I used the pandas library to calculate summary statistics of the traffic signs data set:
- The size of training set is 34799
- The size of the validation set is 4410
- The size of test set is 12630
- The shape of a traffic sign image is (32, 32, 3)
- The number of unique classes/labels in the data set is 43
Here are the exploratory visualization of the data set. These are containing training, validation and test datasets. From the first look, those barcharts are distributed very similar to each other.
1. Describe how you preprocessed the image data. What techniques were chosen and why did you choose these techniques? Consider including images showing the output of each preprocessing technique. Pre-processing refers to techniques such as converting to grayscale, normalization, etc. (OPTIONAL: As described in the "Stand Out Suggestions" part of the rubric, if you generated additional data for training, describe why you decided to generate additional data, how you generated the data, and provide example images of the additional data. Then describe the characteristics of the augmented training set like number of images in the set, number of images for each class, etc.)

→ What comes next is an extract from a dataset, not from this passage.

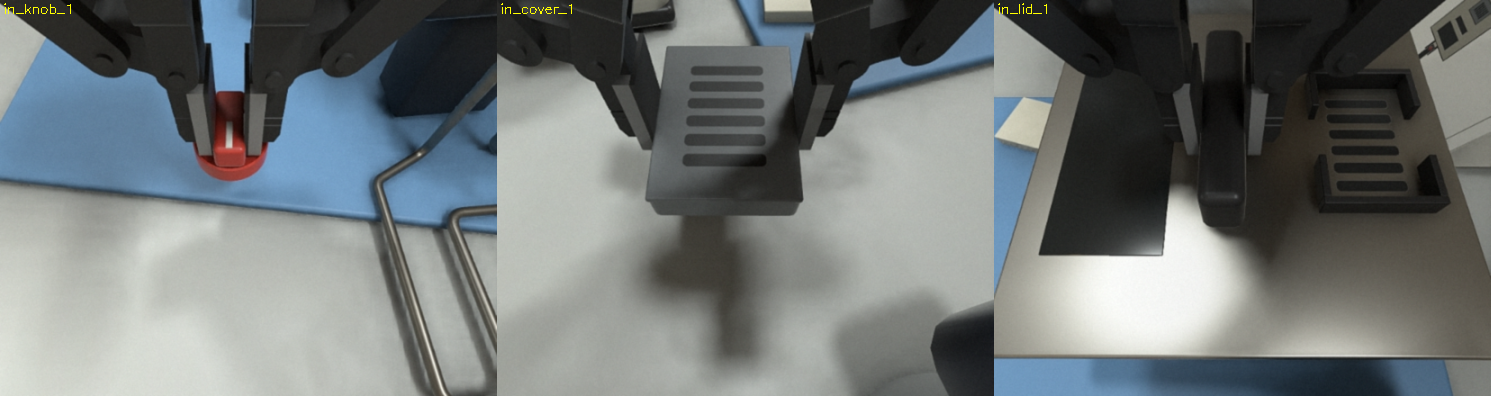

As a first step, I decided to convert the images to grayscale because it can turn a 3 dimensional arrya to 1 dimensional array which can make the computation much easier.
As a last step, I normalized the image data because it can enhance the accuracy of the training model.
Here is an example of an augmented image:
There is an improvement here we can do in the future.
Apply Grayscale on the image dataset by applying the formula np.dot(X_train[:,:,:,:3], [0.299, 0.587, 0.114])__
2. Describe what your final model architecture looks like including model type, layers, layer sizes, connectivity, etc.) Consider including a diagram and/or table describing the final model.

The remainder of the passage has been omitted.